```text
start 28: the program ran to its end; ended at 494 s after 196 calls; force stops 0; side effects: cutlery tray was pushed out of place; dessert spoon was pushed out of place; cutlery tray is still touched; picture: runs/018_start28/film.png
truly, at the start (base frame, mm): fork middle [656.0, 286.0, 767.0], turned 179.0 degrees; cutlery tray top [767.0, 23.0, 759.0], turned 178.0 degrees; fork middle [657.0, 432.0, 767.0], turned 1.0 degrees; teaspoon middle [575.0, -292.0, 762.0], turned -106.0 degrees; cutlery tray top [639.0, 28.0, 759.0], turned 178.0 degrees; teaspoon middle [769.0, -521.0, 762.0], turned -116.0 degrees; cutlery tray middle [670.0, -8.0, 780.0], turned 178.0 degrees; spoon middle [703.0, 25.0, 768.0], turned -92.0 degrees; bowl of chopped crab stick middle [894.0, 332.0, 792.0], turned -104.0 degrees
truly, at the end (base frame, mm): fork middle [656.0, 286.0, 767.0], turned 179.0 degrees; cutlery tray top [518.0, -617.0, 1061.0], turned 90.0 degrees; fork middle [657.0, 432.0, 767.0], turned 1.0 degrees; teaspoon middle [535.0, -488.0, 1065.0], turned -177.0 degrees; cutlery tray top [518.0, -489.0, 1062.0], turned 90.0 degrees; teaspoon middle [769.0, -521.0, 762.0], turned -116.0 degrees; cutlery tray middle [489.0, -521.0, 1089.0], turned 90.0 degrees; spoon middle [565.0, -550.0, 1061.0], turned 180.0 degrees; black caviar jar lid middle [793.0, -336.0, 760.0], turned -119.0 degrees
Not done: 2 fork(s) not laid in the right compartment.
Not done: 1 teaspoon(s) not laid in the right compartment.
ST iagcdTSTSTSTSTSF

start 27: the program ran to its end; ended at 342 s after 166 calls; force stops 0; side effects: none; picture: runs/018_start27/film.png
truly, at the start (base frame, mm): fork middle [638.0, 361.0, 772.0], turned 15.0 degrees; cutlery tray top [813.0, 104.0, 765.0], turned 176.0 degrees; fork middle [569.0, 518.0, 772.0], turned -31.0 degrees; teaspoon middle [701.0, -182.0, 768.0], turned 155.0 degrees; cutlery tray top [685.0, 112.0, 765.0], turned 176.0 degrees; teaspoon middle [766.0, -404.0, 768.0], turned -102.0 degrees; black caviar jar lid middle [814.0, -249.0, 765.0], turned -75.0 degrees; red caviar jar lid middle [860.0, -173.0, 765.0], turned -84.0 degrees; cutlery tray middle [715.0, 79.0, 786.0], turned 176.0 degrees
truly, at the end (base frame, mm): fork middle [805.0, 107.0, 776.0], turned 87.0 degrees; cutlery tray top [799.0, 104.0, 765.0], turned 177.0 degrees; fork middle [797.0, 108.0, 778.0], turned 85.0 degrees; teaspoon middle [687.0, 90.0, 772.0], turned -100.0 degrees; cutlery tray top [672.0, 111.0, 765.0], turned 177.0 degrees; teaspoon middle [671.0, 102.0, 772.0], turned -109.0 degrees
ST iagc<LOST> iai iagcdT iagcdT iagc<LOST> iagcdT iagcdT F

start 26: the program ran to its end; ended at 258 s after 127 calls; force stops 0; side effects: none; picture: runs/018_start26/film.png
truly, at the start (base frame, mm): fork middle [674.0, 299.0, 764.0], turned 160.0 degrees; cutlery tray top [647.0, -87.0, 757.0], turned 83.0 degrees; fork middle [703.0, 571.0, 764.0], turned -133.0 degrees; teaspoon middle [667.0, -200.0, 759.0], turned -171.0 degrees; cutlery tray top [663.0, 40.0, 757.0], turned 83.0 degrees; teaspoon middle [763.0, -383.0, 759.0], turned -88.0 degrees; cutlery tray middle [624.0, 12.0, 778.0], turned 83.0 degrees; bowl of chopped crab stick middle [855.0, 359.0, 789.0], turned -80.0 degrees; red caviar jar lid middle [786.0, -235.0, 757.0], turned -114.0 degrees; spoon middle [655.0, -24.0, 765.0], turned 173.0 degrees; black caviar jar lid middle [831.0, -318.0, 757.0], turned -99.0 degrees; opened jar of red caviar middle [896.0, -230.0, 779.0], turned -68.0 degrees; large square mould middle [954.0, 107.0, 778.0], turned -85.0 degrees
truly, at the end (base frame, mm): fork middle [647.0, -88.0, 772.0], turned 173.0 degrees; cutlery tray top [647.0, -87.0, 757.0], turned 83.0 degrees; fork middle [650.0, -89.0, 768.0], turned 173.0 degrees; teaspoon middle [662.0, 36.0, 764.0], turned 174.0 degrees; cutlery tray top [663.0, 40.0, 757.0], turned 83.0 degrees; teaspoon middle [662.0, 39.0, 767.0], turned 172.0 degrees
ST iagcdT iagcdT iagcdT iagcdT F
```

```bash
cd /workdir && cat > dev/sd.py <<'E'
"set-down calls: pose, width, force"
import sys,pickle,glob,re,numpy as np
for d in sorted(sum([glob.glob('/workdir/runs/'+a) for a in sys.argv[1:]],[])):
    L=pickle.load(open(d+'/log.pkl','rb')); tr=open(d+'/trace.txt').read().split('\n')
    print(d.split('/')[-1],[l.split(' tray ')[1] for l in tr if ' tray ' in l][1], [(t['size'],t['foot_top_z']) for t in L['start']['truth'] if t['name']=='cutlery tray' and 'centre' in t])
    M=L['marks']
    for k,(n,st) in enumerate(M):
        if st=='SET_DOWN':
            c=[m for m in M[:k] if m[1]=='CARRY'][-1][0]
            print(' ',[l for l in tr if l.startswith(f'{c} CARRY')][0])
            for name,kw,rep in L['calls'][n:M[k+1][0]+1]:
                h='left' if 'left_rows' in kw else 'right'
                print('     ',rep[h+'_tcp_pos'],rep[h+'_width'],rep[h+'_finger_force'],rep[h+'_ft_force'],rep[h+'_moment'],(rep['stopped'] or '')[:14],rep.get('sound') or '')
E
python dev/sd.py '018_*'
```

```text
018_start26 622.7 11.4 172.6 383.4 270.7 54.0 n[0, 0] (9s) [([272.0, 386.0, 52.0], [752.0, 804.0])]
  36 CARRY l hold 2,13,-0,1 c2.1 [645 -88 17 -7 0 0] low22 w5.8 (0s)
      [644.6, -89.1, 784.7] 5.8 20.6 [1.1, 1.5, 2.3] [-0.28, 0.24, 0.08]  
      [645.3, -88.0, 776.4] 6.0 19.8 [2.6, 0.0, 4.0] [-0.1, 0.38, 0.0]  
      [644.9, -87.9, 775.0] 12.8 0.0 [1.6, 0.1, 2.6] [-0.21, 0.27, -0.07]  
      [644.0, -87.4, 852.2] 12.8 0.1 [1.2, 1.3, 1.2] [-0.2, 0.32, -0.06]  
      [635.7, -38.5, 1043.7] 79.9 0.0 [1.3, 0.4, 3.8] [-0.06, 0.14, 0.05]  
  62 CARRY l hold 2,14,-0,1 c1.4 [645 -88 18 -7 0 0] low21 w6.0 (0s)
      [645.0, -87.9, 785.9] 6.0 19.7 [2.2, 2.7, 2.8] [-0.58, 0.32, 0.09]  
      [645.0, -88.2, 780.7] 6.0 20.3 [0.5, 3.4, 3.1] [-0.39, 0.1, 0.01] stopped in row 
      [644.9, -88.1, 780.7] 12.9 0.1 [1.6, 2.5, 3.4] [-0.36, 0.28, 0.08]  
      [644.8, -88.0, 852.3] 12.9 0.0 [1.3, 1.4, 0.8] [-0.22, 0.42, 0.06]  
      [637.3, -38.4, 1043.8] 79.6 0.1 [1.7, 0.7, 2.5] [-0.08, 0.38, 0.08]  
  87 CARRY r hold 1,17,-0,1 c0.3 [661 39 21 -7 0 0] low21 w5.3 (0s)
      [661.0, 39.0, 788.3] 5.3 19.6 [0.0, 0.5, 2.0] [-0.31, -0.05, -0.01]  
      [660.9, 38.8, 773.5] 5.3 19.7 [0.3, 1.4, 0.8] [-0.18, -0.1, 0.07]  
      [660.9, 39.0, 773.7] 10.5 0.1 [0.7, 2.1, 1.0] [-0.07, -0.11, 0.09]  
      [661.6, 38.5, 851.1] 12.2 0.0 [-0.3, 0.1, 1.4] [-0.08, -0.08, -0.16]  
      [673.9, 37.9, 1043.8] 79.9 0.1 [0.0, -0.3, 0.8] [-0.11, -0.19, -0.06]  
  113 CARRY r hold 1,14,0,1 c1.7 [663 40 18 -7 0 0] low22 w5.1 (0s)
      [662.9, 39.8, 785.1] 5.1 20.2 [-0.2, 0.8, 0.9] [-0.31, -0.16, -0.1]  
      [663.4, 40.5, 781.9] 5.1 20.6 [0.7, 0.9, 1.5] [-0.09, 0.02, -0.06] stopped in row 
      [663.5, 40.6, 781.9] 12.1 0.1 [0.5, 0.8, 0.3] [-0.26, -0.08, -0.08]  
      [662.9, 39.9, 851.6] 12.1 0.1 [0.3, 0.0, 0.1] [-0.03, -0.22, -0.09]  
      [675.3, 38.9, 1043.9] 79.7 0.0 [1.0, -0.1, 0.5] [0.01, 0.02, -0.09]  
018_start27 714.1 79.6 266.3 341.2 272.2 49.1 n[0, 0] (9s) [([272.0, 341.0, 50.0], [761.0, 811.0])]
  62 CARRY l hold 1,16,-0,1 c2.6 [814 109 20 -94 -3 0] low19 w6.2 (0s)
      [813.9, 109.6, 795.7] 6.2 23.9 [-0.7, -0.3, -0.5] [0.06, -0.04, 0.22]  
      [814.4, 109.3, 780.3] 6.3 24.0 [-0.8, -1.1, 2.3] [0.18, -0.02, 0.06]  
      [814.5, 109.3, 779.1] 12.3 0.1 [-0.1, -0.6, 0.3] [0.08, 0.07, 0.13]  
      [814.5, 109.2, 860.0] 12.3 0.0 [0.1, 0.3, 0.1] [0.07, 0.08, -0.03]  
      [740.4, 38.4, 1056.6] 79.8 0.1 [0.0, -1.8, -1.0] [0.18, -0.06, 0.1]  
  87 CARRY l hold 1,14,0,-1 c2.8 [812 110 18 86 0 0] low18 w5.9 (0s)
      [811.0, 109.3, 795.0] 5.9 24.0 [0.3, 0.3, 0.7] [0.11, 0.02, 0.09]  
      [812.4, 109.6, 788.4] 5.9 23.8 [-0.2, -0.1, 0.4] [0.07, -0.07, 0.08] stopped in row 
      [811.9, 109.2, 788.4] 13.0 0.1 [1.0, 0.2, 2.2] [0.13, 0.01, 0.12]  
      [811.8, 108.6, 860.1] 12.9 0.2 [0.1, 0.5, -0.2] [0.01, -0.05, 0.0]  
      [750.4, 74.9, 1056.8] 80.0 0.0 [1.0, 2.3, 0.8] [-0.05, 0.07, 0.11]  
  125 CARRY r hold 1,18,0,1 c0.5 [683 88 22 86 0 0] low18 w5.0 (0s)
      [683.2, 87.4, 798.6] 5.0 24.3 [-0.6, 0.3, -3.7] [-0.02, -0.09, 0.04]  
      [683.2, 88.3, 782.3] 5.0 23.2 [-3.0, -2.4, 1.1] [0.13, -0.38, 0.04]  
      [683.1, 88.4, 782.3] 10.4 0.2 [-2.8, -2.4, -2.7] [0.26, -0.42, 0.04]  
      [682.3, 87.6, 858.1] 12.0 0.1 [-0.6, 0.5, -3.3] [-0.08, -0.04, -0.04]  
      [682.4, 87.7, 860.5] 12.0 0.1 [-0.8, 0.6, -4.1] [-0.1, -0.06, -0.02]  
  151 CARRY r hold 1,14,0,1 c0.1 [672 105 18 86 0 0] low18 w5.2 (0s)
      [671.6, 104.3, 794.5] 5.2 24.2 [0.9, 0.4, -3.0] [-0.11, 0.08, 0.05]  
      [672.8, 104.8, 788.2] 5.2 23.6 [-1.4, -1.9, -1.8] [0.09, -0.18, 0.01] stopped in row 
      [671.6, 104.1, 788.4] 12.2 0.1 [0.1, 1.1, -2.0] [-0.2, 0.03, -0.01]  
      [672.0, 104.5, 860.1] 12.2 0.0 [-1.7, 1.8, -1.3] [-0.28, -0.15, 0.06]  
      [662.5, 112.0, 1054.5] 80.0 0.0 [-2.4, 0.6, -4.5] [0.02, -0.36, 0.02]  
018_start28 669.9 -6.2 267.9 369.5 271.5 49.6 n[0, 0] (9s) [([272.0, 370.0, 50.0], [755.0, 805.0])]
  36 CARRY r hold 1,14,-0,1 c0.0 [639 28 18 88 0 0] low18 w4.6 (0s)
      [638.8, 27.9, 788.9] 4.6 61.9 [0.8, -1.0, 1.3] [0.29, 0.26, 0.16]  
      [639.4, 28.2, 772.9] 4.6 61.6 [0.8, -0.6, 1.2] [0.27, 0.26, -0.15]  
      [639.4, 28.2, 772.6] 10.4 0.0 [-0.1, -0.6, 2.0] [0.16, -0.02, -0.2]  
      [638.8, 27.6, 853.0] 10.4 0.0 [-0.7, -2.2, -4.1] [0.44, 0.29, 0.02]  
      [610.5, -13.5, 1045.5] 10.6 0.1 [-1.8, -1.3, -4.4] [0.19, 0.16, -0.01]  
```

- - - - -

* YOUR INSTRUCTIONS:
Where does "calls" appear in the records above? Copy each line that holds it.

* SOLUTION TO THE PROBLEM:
start 28: the program ran to its end; ended at 494 s after 196 calls; force stops 0; side effects: cutlery tray was pushed out of place; dessert spoon was pushed out of place; cutlery tray is still touched; picture: runs/018_start28/film.png
start 27: the program ran to its end; ended at 342 s after 166 calls; force stops 0; side effects: none; picture: runs/018_start27/film.png
start 26: the program ran to its end; ended at 258 s after 127 calls; force stops 0; side effects: none; picture: runs/018_start26/film.png
"set-down calls: pose, width, force"
            for name,kw,rep in L['calls'][n:M[k+1][0]+1]:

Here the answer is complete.